In other words, the macroeconomic theories behind the decisions of finance ministers, central bankers and other powerful people and institutions may well be bollox. Looking at financial instability, stagnant demand, tepid growth, austerity, inequality, income insecurity and all the other endemic economic problems of our age, it’s hard not to think that this might explain a lot.

You might think that the debate between orthodox theoretical economists and their colleagues who call bullshit would be dry, boring and filled with talk of phlogistons, cycle theory, DSGE models and other impenetrable concepts, but it’s not always that way. With a kind of morbid fascination at the spectacle of concepts behind many a distinguished career crumbling in the cold, hard light of factual reality, huge entertainment can be had from following the twitter feed of Paul Romer, the Chief Economist of the World Bank, as he appeals to his more orthodox colleagues to face facts. It would almost be funny if weren’t for all the real human pain behind it.

If we accept the rapidly growing body of evidence and authority suggesting that many of the core concepts of conventional macroeconomics are bollox, and that economists don’t really know what they’re doing, then the important question becomes ‘What next?’ As conventional macroeconomic theory crumbles in the face of facts, what will replace it?

One of the primary contenders is Modern Monetary Theory, which focuses on money itself (something which,  believe it or not, conventional macroeconomic theory doesn’t do).
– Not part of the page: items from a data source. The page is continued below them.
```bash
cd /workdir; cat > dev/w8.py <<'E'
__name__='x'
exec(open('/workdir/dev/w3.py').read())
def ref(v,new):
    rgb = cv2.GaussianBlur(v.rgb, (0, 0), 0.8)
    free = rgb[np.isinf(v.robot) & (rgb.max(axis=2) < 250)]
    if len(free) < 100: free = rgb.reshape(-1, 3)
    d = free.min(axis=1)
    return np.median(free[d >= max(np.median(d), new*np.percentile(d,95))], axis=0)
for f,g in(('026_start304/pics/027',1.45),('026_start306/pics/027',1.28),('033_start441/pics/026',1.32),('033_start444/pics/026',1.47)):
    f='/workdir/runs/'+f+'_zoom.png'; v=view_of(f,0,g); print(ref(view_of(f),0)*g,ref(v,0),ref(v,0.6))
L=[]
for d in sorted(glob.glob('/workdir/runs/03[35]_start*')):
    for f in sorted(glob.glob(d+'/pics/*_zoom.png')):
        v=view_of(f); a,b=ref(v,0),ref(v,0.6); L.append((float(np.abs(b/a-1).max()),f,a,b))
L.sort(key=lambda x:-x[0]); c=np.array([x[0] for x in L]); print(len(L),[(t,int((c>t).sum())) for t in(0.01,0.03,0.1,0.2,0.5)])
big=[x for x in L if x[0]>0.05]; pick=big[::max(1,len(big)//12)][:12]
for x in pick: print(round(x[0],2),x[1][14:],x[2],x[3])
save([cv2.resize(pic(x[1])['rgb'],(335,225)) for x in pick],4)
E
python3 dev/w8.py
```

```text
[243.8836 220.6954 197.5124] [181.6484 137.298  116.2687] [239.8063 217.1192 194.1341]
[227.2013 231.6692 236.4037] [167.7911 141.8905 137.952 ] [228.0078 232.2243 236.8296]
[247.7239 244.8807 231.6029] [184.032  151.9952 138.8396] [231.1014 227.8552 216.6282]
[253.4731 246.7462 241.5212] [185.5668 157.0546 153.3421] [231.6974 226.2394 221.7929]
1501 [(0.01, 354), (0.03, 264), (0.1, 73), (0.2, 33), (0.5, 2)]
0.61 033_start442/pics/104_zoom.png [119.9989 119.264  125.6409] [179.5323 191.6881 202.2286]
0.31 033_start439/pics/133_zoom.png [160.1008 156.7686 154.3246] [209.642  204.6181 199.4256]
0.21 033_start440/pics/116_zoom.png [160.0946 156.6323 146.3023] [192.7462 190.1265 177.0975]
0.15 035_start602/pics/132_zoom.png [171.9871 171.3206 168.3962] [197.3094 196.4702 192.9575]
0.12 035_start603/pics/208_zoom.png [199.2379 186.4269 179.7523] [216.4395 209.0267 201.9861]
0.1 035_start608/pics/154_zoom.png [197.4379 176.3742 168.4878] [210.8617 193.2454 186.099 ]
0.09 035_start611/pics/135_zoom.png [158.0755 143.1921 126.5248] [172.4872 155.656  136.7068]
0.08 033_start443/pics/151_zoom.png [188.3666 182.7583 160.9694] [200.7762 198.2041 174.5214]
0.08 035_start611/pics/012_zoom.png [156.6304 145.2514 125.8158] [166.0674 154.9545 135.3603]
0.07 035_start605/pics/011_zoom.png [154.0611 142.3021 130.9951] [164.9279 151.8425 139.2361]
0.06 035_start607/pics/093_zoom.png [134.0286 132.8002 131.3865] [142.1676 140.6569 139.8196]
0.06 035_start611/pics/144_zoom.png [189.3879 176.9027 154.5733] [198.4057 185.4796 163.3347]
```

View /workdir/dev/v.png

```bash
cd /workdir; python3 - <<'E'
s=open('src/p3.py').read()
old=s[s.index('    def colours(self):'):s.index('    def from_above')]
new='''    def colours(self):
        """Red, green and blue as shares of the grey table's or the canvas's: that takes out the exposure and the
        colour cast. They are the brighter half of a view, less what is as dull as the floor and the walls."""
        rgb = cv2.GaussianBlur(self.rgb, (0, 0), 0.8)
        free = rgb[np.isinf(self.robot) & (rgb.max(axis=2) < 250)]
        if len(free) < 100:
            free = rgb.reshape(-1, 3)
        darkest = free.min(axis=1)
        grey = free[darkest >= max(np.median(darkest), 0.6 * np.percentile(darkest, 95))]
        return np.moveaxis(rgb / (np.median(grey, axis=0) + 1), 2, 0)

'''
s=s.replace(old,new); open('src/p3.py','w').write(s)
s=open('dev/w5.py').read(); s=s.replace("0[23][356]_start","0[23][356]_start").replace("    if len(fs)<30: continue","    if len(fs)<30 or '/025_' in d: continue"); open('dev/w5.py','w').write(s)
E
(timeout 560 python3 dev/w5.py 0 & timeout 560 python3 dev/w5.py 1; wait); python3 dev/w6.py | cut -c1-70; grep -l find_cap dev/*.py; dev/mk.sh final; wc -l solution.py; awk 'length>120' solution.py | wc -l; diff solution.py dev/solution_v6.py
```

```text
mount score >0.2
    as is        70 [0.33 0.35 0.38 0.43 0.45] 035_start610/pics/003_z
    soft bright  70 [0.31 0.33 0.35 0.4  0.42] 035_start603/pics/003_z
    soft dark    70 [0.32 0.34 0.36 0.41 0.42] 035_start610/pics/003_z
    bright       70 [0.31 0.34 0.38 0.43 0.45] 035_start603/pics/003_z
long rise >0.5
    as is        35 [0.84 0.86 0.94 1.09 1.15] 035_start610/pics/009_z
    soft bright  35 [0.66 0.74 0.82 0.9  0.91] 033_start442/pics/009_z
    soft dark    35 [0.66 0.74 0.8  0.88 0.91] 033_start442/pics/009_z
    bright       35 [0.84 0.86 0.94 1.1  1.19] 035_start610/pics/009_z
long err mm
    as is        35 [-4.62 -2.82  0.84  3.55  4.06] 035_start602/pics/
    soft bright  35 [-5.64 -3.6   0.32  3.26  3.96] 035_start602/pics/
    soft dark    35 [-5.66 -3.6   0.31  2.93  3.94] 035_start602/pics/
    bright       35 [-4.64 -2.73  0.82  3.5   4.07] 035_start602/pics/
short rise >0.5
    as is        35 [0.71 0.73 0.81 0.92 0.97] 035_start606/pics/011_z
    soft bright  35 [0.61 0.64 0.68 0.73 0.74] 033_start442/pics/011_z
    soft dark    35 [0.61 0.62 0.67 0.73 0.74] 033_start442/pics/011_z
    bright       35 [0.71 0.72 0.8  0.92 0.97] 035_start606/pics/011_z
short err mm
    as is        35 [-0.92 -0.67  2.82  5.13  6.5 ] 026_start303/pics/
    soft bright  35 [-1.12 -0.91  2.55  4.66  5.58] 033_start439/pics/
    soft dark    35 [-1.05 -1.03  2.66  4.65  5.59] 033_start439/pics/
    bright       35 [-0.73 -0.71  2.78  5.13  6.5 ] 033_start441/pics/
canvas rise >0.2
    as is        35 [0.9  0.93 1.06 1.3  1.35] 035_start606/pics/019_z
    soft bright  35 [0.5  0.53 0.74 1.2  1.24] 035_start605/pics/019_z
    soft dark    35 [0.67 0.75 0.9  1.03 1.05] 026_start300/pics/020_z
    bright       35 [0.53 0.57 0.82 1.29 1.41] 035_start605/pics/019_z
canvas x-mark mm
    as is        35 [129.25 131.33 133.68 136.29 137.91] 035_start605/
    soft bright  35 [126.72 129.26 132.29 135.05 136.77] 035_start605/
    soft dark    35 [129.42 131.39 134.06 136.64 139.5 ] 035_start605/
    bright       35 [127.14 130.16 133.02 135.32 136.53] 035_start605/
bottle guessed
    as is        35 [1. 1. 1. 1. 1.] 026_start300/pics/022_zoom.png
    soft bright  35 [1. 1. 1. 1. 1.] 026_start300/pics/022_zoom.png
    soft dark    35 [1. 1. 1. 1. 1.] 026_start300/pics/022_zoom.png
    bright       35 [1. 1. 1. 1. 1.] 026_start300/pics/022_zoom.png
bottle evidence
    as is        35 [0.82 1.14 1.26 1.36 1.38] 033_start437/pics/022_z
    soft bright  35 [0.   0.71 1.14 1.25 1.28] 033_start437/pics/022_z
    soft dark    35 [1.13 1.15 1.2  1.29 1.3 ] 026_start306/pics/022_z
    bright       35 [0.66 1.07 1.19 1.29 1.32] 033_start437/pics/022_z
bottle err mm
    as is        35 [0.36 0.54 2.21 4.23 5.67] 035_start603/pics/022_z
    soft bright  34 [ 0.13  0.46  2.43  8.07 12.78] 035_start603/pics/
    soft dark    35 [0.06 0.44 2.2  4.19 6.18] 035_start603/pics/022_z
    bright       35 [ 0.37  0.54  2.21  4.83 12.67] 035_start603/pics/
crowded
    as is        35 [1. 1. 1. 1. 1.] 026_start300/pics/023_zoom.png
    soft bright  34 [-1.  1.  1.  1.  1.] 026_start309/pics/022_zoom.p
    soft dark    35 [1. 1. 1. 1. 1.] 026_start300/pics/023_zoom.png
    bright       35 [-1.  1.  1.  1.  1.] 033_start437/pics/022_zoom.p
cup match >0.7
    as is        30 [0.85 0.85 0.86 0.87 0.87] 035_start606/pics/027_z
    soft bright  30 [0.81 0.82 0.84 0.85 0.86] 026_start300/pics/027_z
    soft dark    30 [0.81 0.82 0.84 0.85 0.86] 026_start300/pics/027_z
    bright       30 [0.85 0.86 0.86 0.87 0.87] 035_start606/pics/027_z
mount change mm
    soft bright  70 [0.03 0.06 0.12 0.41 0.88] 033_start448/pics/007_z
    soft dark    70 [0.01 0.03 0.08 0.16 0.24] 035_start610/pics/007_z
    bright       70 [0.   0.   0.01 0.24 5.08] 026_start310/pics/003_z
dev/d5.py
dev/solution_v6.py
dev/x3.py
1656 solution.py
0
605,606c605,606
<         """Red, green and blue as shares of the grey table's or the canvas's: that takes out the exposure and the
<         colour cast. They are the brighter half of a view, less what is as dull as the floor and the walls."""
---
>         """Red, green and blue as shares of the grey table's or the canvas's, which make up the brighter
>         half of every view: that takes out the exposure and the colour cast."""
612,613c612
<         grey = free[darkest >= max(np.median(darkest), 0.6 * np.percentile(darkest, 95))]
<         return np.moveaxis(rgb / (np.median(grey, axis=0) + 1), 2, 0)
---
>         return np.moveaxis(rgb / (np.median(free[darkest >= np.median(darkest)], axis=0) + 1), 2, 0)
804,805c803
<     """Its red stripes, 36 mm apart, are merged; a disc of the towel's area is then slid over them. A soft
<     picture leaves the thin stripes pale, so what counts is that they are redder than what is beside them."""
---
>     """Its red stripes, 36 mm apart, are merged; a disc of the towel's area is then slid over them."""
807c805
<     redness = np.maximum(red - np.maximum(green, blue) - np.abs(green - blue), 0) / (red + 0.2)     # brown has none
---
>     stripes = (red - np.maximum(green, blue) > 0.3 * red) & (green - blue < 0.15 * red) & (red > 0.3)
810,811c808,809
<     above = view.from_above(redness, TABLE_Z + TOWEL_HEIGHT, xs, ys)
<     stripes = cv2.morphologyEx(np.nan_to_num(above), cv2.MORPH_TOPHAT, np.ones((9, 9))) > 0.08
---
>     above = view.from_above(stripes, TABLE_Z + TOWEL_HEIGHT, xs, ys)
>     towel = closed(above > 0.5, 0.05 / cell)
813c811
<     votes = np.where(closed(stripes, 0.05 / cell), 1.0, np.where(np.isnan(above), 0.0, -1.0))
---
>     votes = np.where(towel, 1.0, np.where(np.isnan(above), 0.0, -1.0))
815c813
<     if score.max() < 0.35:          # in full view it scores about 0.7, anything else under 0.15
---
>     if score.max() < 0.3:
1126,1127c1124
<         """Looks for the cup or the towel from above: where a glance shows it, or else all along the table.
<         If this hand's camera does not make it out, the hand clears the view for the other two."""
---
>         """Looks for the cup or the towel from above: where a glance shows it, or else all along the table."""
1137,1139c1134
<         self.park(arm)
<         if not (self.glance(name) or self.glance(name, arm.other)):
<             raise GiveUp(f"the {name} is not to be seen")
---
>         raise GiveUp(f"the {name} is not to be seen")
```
Another possibility is that macroeconomics will learn from complexity and systems theory, and that its models (and, hopefully, their predictive ability) will become more like those used in meteorology and climate science. Anti-economist Steve Keen is working in this direction, influenced by the Financial Instability Hypothesis (FIH) of Hyman Minsky, whatever that is.

But wherever macroeconomics is going, it’s clear that the old order is collapsing. The theoretical orthodoxy that has guided the highest level of economic management for many decades is crumbling. Either economics is an objective science or it’s not. And if economics is not an objective science, then we quickly need an economics that is. Countless livelihoods and lives will be deeply affected by the revolution we are witnessing in theoretical macroeconomics. It may be dry, it may be boring, it may be theoretical, and it may seem incomprehensible.

But it’s hard to think of any discussion that’s more important.

The 25 People Who Made €1.2 Trillion out of Nothing

Yesterday, as happens every six weeks, the Governing Council of the European Central Bank met in Frankfurt to discuss monetary policy. In attendance, as always, were the six members of the ECB’s executive board and the nineteen governors of the eurozone’s national central banks. Together these 23 men and 2 women discussed economic conditions, interest rates and their €1,225,566,000,000 (and counting) quantative easing program.

The decisions made at these meetings are vast, and have very real effects on the financial lives of the 340 million people who live in the Eurozone. The results of ECB meetings dramatically influence markets, the economy and the amount that governments have to spend on public services. In other words, those 25 people who met in Frankfurt yesterday are, for all practical purposes, the gods of money for the 340 million of us who live in the Eurozone.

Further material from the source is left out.